These considerations are quite plain when we think about physical health. We have established baselines of what is and is not conducive to the normal functioning of our bodies. When it comes to mental health, however, the baselines are quite blurred. The trouble stems from the foundation of modern psychology in the subjective reporting and interpretation of subjects. I think, therefore it is.

How else can we get into someone’s head by listening to them talk about it? Well, there really isn’t any other way.

However, this does not mean that our thoughts dictate our reality. “I think therefore it is,” is as hopeless a thought as “I created that which I speak.” Much of contemporary psychology has lost sight of the objective nature of reality in the subjective worlds of people’s minds. This is reflected in the latest edition of the Diagnostic and Statistical Manual of Mental Disorders (DSM5) which removed the sexual identity disorders of the early DSM4.

Why was this done? I am sure political pressures and financial expediencies played some role, but there is also surely a shift in the supporting science.

The issue is that psychology cannot change the facts. A man will always be a man no matter what mutilation is performed on his body. His masculinity is encoded not only in his DNA but also in his soul. The same is true of women, they will always be women no matter how we try to make them into men.

These people are suffering not from being in the wrong physical form, but from confusion about what it means to be a man or woman; and likely from issues of self-image. The same sort of danger is arising in aspects of the body-positive movement which wants to affirm morbid obesity as a normal, healthy human condition. Any time we set people in opposition to an unchangeable reality we are setting them up for painful failure. It is no different than convincing some poor soul to punch through a mountain of granite.

God created this world to run in one particular way, He said it shall be so, and the Bible says of God’s decrees. See Psalm 119:89: “For ever, O LORD, thy word is settled in heaven.”

We creatures have no right nor ability, either individually or collectively, to overturn what God has enacted. We cannot shift our chromosomes, re-engineer our bodies to function differently, revoke gravity, or cause the Sun to revolve around the Earth. When we keep trying to do those things we are fitting ourselves into the definition of insanity.

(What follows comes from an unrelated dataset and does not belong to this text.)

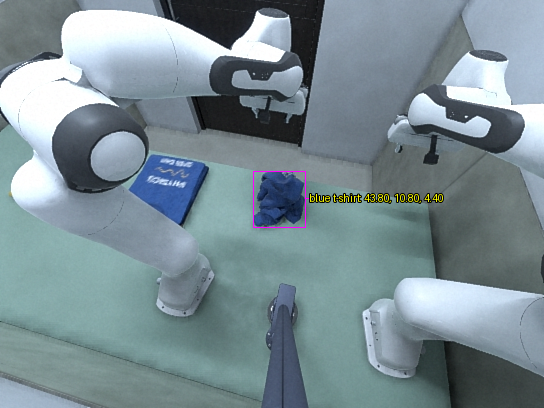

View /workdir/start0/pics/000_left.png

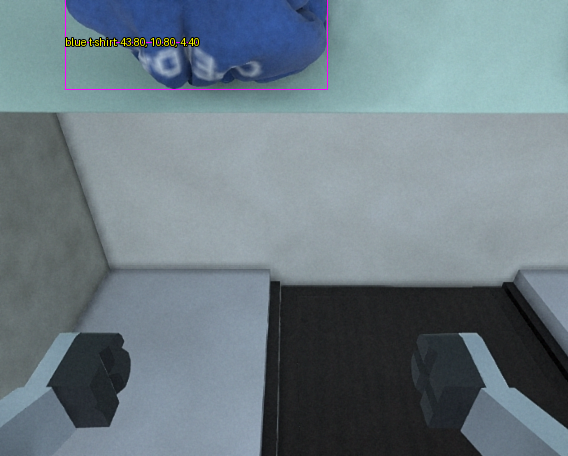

Surely, it is better to accept the things we cannot change and to deal with the thoughts and feelings that prevent us from accepting them. That is a task we might succeed in. Now the patient is not likely to enjoy the initial phases of such a treatment, just like no patient enjoys being cut open and exposed. It is a lot easier to just go on living with the illness than to undergo treatment when you do not perceive any ill effects from the illness.

Psychology can play a cruel trick on its patients here by telling them the ill effects are not from mental illness, but from other outside factors. The patient is healthy, everyone else is sick, and that is the source of their pain. In some dystopian future, one might find the sane locked away in institutions while the mentally ill run the world. I do not think that situation would arise due to any evil intentions from psychologists, but rather it would come about from good intentions which are misguided.

If there is an area of ill-intent I would locate behind the second fault in our psychology, which is that often presents illnesses as uncurable. The diagnosis of a mental illness has become something of a badge of identification to be worn throughout life. We suffer from depression, as one who suffers from a missing eye.

The condition can be treated, but it cannot be fully removed. To be fair there are clear examples even of mature Christians who never did overcome depression or anxiety fully. There are also many mature believers who never recovered from cancer.

Those cases are justifications for presenting a patient with a more or less hopeless prognosis. If there is no cure, why not get comfortable with this disease and fit our lives to the condition? Now, that sort of thinking is the foundation for a truly miserable life of things like, “I can not do that because I have anxiety,” or “I wish I could go there but my depression prevents it.” The incurable illness becomes to many a chain and anchor to keep them living a diminished life.

Not all schools of psychology or psychologists fall into this hurtful practice, many are still working for a true cure with their patients. However, perpetually treating symptoms is a means to financial security so there is a temptation. There are also many schools of psychology that by their very nature render cure doubtful, and in some cases truly impossible.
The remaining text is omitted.